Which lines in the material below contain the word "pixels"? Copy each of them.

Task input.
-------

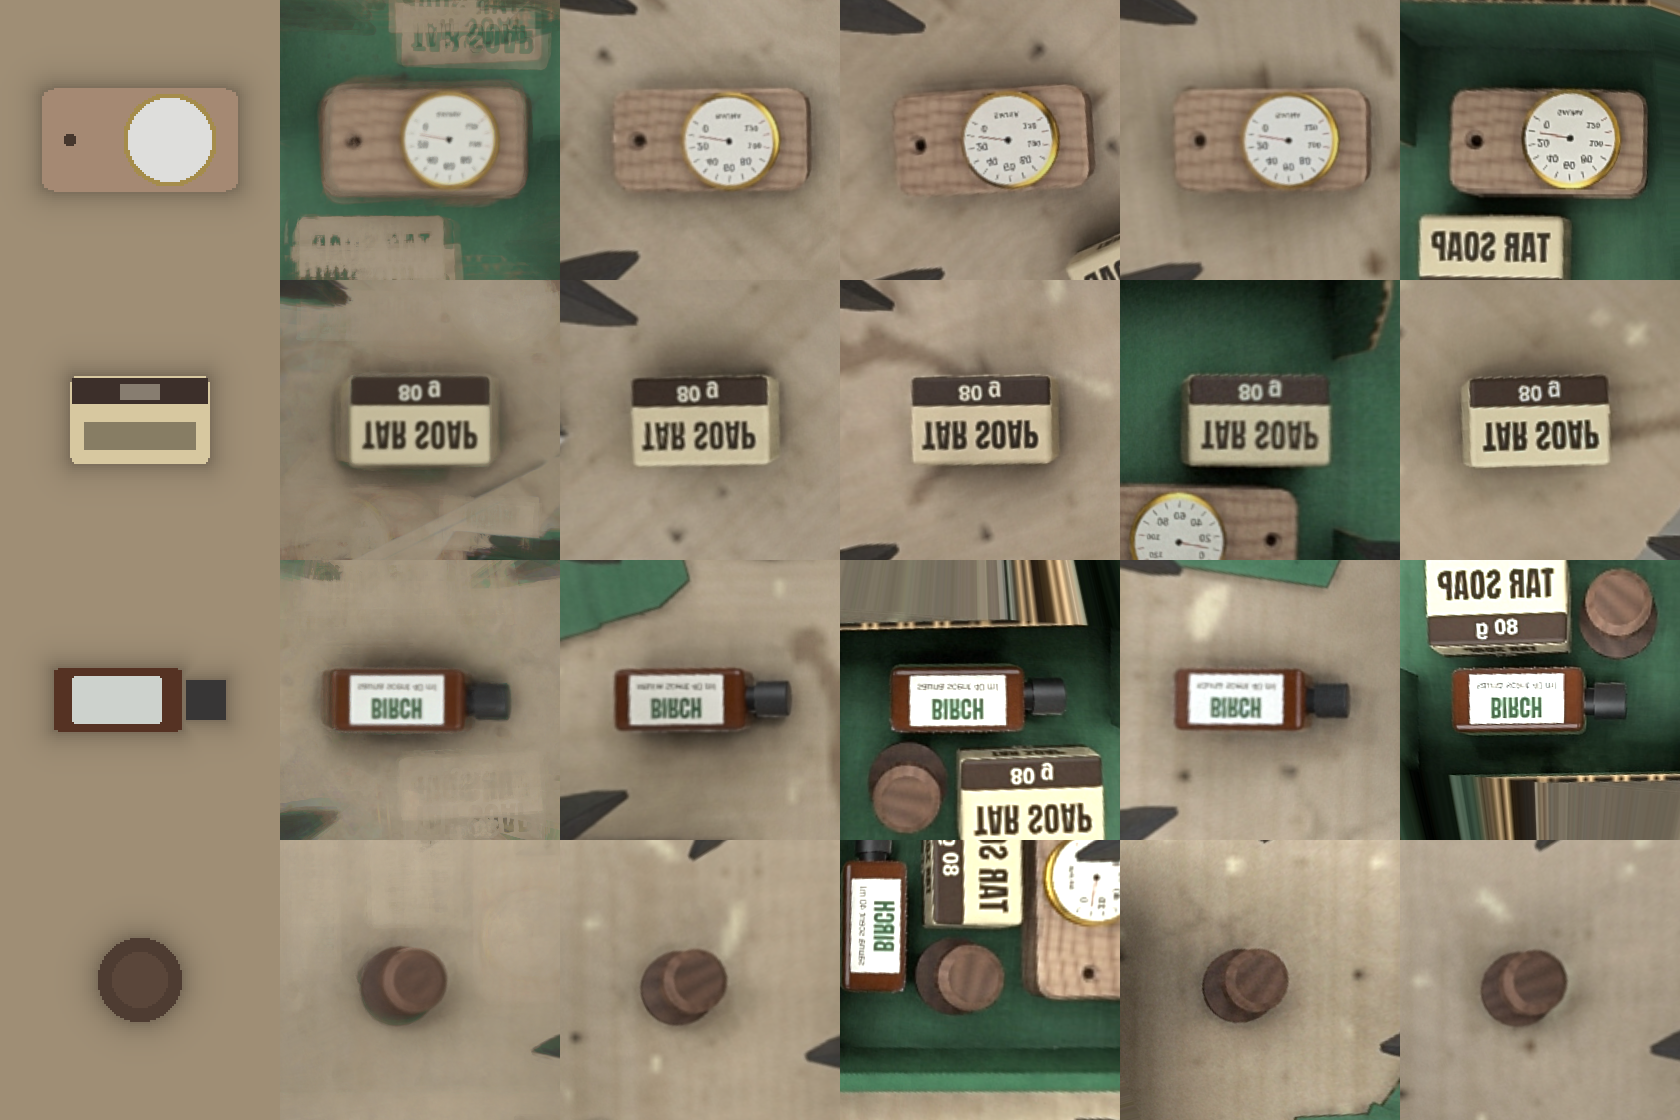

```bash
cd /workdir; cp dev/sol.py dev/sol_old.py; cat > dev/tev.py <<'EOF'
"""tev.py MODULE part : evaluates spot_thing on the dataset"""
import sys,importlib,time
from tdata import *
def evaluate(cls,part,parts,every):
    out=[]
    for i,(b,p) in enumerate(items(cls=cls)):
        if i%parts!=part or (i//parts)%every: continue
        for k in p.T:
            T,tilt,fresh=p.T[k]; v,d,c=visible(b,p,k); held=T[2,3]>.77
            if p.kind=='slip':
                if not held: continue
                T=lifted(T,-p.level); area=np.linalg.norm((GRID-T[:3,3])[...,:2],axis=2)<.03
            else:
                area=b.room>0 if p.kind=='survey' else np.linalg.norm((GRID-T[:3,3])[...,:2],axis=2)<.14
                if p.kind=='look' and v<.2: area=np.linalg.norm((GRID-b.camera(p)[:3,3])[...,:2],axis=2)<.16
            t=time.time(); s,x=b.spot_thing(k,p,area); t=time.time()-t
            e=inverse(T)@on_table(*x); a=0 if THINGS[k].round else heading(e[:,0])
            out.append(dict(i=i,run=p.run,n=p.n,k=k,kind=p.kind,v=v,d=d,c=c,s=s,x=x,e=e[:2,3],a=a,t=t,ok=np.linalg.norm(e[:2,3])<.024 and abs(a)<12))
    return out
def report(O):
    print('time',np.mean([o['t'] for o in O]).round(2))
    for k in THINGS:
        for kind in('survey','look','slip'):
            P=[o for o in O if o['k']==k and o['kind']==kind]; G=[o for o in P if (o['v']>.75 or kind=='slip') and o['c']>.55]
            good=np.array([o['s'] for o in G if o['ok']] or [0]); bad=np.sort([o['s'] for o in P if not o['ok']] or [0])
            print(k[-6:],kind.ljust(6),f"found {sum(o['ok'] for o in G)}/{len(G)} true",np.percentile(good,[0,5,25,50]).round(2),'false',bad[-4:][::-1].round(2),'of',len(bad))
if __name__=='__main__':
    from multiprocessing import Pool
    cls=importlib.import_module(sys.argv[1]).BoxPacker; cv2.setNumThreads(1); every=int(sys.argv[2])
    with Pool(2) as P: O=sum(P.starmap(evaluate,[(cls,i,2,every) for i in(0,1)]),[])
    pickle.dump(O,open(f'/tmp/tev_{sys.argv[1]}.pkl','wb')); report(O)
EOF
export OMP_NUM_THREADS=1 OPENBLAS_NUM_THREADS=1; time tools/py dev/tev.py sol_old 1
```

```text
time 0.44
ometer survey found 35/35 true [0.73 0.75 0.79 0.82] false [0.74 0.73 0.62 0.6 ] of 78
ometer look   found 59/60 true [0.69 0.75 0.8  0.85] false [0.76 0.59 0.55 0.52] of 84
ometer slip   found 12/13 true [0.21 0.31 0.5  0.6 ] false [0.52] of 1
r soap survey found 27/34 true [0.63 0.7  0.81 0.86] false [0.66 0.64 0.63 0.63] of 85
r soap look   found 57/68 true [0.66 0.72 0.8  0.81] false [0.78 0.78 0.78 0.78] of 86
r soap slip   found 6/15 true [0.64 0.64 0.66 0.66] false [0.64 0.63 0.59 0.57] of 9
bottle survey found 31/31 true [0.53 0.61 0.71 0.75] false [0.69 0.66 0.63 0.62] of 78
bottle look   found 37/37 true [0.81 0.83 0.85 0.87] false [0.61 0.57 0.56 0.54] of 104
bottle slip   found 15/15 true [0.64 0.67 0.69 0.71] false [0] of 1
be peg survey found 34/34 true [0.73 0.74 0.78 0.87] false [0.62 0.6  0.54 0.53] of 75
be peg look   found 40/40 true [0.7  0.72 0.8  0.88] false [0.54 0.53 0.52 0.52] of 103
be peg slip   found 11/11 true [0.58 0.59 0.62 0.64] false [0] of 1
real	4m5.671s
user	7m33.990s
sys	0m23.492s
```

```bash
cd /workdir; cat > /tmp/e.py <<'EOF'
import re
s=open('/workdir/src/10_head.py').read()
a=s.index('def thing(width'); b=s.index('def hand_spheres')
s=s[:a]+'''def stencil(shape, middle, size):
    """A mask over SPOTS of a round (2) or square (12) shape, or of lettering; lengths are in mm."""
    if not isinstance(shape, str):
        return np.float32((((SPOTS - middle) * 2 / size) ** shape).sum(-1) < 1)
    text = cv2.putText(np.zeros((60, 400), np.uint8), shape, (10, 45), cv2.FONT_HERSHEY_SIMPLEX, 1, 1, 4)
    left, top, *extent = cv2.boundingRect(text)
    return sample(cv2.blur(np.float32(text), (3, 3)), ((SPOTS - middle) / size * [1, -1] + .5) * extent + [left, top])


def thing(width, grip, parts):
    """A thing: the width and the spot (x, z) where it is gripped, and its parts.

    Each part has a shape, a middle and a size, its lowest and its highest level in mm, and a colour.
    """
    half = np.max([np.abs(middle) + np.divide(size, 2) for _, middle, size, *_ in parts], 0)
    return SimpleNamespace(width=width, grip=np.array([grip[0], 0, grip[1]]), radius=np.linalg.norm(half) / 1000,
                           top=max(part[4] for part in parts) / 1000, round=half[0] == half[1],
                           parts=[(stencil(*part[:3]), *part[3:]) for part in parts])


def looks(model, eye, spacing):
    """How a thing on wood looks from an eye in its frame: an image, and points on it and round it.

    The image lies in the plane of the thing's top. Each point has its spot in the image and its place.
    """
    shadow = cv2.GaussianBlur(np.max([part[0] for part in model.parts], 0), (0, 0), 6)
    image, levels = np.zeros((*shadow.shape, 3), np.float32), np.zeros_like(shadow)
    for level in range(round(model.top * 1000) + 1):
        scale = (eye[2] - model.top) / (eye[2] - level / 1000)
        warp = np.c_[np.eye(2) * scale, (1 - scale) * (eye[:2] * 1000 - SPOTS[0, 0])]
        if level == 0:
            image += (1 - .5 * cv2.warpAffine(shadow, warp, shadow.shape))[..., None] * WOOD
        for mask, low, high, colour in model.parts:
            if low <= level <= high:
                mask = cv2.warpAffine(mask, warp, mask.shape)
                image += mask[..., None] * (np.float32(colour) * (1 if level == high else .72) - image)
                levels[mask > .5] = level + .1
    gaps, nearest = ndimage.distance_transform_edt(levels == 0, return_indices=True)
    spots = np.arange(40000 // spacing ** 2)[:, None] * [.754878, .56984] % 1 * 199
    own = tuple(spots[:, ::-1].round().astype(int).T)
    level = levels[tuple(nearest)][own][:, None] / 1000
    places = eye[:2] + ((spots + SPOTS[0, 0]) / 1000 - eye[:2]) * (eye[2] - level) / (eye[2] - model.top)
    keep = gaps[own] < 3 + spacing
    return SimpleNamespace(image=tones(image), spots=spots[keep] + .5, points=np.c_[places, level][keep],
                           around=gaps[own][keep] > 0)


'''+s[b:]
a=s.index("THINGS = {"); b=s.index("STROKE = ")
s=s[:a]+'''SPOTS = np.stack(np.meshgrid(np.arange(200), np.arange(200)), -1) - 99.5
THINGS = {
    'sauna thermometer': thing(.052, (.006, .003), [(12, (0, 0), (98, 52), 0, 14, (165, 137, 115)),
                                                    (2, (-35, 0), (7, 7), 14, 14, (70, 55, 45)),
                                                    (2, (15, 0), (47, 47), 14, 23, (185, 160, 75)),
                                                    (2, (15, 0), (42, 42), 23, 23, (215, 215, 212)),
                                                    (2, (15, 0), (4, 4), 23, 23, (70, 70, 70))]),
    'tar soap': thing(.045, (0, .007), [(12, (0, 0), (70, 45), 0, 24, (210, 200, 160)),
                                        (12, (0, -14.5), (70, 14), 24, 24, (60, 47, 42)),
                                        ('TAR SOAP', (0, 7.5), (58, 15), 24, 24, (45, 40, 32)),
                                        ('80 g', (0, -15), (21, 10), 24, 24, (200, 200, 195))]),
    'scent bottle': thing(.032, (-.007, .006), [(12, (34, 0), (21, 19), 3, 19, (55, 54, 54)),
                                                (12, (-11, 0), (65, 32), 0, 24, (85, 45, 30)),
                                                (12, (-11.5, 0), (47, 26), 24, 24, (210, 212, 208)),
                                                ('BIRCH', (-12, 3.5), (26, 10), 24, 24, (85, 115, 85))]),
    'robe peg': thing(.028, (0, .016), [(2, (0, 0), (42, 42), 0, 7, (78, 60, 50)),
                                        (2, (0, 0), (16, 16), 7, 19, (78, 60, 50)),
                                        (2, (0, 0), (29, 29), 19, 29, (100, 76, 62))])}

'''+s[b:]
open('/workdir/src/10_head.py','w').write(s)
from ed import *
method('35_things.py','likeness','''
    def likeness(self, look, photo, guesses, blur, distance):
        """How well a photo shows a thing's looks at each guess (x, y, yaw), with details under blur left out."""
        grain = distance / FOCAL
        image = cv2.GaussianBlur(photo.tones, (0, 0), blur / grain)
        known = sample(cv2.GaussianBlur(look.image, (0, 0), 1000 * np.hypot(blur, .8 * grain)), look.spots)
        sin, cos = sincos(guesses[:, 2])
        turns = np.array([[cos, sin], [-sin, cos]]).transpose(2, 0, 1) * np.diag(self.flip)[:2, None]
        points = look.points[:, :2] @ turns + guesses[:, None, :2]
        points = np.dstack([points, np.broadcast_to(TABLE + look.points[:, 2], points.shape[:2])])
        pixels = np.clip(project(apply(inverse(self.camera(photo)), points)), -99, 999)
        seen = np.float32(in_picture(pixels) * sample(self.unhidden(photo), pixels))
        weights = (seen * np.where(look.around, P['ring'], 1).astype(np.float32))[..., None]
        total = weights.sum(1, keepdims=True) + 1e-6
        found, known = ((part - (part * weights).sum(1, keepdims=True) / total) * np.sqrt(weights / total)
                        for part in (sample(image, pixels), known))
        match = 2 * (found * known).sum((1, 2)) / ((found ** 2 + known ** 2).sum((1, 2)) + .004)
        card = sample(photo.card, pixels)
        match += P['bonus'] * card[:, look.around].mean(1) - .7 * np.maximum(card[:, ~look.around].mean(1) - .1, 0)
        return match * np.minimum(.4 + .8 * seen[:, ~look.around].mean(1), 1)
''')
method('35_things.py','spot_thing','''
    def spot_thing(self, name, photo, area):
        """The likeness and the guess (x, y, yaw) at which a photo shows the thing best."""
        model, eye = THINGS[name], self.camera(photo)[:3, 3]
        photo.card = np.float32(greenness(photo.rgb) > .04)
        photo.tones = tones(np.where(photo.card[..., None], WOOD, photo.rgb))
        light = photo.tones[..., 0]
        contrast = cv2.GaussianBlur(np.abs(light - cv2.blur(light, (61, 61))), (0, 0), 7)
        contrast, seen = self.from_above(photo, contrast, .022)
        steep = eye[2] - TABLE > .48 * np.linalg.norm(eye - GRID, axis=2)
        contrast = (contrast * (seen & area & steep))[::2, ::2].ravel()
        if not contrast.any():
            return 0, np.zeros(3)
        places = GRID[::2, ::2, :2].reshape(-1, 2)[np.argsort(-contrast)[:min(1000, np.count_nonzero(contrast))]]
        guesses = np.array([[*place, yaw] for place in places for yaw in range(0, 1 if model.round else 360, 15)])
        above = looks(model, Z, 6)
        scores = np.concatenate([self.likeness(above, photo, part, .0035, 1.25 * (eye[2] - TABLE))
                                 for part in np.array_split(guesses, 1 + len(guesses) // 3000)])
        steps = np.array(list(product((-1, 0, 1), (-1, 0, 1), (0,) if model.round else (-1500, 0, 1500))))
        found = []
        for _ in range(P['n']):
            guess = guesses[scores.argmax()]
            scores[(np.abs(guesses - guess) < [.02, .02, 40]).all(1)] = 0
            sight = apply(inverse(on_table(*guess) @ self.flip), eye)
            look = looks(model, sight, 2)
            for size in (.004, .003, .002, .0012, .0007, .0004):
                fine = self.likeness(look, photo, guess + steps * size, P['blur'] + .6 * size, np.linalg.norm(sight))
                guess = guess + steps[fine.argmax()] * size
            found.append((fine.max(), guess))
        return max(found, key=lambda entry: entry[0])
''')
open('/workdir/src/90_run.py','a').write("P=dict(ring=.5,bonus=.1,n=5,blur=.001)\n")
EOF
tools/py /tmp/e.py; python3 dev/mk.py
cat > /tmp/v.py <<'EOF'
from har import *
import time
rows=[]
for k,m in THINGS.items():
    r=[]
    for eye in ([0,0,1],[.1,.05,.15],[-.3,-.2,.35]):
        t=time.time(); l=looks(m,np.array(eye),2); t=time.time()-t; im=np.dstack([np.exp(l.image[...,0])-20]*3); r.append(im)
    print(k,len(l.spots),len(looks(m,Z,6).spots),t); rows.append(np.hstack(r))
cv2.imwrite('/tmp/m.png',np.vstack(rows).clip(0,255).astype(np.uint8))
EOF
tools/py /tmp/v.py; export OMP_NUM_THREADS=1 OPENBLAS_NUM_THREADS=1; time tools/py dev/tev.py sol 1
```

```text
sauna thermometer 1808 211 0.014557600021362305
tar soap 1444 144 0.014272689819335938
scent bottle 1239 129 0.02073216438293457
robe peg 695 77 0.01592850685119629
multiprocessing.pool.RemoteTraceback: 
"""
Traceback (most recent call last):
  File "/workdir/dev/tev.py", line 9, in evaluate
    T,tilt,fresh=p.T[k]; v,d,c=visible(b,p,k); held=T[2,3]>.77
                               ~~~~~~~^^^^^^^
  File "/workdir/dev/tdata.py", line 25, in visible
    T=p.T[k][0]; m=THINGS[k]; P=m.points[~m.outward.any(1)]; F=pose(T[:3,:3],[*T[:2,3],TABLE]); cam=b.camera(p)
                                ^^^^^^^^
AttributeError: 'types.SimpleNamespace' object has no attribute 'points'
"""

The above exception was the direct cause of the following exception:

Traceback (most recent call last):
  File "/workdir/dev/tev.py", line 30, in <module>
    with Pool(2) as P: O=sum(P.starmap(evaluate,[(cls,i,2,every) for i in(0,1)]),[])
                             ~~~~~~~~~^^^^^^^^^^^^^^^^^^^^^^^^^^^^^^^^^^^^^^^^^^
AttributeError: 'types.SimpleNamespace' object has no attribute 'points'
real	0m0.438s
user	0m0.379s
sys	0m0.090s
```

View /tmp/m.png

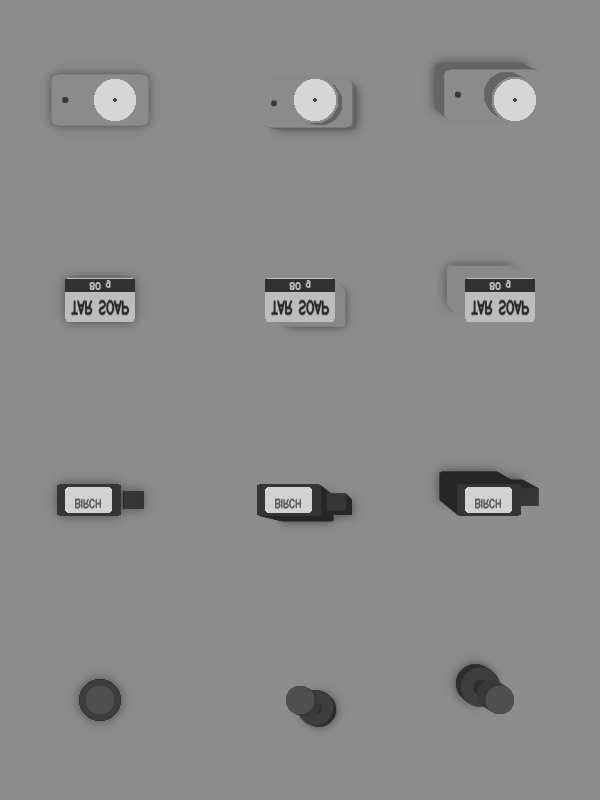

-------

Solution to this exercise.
        pixels = np.clip(project(apply(inverse(self.camera(photo)), points)), -99, 999)
        seen = np.float32(in_picture(pixels) * sample(self.unhidden(photo), pixels))
                        for part in (sample(image, pixels), known))
        card = sample(photo.card, pixels)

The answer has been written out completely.